Sirius stood very still as the understanding settled over him.
McNeil had never touched the Goblet. He had never dared to touch something Dumbledore himself had enchanted. He hadn't needed to.
He had simply hidden it. Concealed it inside a hollow stone pillar. And then — somewhere southwest, somewhere in the maze — he had created a second object. Something that looked enough like the Goblet to fool two champions sprinting toward the end of a gruelling competition. Something he had transfigured into a Portkey.
Sirius had almost reached them in time.
"McNeil, you cunning, wretched—" He stopped, forcing himself to think instead of rage.

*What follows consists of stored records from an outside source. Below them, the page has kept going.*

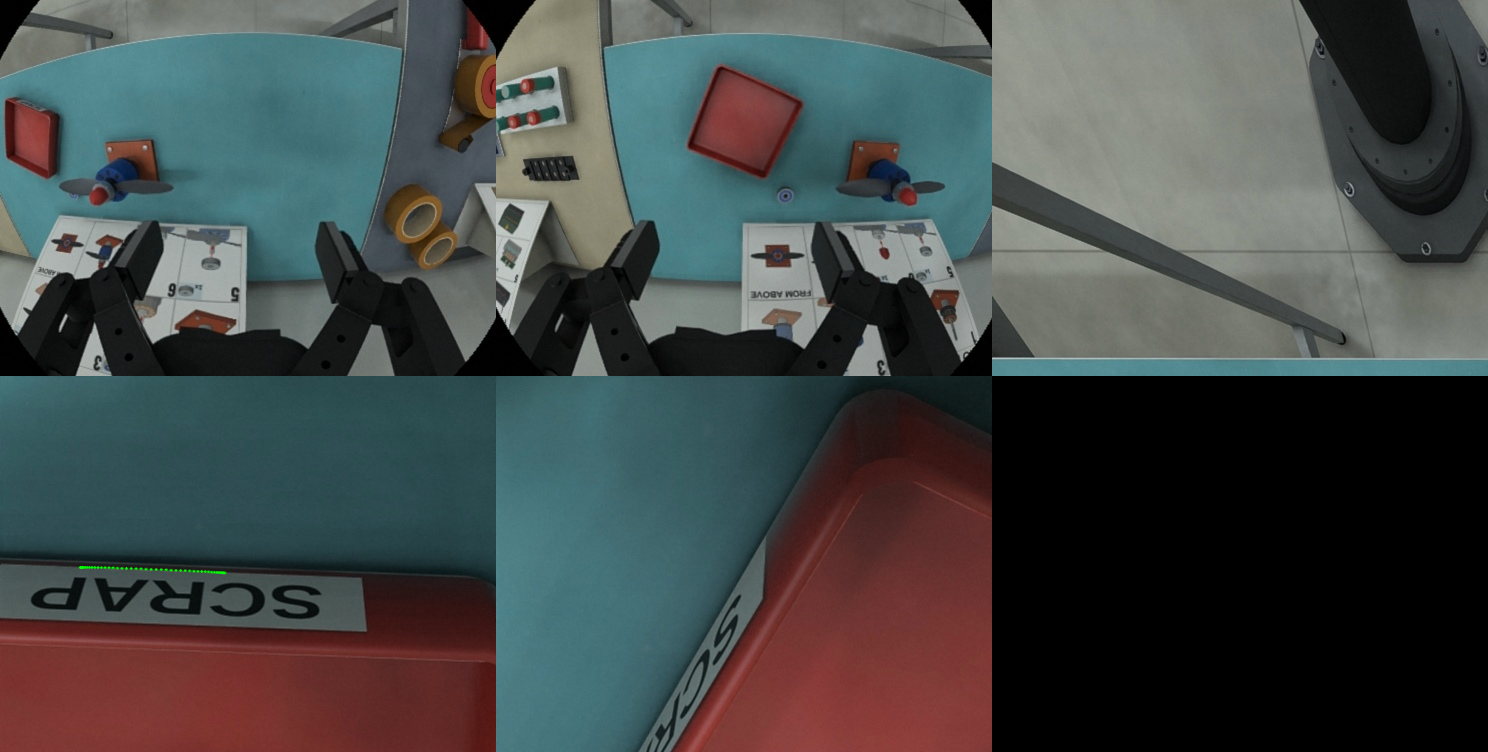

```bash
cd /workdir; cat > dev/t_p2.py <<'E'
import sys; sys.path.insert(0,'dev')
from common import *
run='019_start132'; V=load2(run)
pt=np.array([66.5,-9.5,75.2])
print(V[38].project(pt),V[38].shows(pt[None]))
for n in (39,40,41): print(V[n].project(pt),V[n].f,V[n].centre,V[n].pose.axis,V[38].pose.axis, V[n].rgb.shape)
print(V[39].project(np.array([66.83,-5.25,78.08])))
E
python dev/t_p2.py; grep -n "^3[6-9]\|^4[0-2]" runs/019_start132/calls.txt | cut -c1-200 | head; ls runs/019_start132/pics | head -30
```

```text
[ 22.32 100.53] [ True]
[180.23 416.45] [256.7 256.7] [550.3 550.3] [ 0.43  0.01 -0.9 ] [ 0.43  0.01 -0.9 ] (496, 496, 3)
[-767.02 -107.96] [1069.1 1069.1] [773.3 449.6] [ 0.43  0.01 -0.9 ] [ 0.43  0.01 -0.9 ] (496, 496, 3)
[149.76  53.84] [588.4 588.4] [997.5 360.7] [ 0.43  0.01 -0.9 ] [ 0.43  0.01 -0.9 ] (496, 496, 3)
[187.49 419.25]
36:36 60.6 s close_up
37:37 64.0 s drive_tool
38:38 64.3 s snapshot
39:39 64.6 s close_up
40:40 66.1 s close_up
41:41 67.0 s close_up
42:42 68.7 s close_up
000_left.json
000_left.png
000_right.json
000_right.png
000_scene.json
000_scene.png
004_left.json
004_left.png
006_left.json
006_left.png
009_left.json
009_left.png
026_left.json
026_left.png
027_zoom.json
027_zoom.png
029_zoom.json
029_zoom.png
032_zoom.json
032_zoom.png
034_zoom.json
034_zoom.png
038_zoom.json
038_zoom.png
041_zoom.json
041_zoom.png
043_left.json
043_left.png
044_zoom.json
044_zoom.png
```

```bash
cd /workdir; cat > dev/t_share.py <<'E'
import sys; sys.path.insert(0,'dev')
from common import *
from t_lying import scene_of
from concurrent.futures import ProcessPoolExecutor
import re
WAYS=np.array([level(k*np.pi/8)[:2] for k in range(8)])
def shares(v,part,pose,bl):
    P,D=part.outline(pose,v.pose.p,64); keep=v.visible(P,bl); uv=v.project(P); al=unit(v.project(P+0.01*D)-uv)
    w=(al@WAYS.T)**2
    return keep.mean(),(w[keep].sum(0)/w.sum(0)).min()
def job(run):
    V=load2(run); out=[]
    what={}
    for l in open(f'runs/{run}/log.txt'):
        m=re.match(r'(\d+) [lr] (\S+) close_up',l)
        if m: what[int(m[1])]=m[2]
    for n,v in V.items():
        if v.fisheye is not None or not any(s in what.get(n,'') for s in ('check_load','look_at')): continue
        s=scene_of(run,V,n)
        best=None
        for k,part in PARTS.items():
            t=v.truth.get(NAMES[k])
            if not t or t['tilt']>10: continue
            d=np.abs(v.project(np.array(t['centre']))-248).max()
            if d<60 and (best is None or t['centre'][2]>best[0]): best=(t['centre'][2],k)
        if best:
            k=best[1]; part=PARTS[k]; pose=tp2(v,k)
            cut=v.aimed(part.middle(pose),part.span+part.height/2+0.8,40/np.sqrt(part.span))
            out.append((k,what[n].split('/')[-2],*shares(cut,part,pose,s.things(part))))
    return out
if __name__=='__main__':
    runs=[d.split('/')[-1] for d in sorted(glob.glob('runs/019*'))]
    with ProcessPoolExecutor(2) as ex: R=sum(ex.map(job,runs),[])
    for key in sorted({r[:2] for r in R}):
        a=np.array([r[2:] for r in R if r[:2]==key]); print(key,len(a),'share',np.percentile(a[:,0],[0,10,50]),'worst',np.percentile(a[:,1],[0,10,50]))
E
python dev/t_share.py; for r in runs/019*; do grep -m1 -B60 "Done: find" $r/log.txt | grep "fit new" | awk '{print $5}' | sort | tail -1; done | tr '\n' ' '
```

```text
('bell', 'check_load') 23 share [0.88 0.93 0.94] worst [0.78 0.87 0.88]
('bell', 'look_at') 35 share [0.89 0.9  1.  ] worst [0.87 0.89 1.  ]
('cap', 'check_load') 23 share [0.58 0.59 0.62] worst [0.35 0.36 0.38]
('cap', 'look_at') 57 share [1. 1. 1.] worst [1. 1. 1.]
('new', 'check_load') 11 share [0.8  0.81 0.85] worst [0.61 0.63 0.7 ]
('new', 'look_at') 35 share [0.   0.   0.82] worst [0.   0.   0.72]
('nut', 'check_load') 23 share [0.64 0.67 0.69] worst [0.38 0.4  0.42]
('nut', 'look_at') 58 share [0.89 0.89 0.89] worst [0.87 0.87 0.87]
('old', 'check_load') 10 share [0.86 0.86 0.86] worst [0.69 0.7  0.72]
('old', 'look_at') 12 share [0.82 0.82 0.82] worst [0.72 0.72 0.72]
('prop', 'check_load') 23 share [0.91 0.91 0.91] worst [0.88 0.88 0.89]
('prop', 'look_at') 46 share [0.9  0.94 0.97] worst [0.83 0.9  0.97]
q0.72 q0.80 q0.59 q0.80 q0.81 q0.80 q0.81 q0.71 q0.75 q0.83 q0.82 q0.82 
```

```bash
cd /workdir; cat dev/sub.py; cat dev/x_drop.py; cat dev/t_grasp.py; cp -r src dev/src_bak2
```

Where were Harry and Cedric now? Little Hangleton? Somewhere else entirely? With Barty Crouch Jr.'s information exposed and Voldemort's plans disrupted, there was every chance the destination had been changed. Perhaps Voldemort had learned more through Bertha Jorkins. Perhaps the whole scheme had been revised. Every Order member who had kept watch near that graveyard for days — all of it potentially moot.
Sirius looked back at the sky. The red sparks from Fleur's position had gone dark — Alastor and the others had reached her. Krum's sparks were still burning, which meant McNeil hadn't been dragged out of the maze yet.
Sirius gritted his teeth.
He left the Goblet where it stood without looking back.
He ran.
Before Alastor and the others reached Krum's position, he had to get to McNeil — by whatever means necessary, the Imperius Curse or the Cruciatus Curse, he didn't much care — and force that lying, treacherous Death Eater to tell him exactly what he'd done, where Harry and Cedric had been sent, and what Voldemort was planning.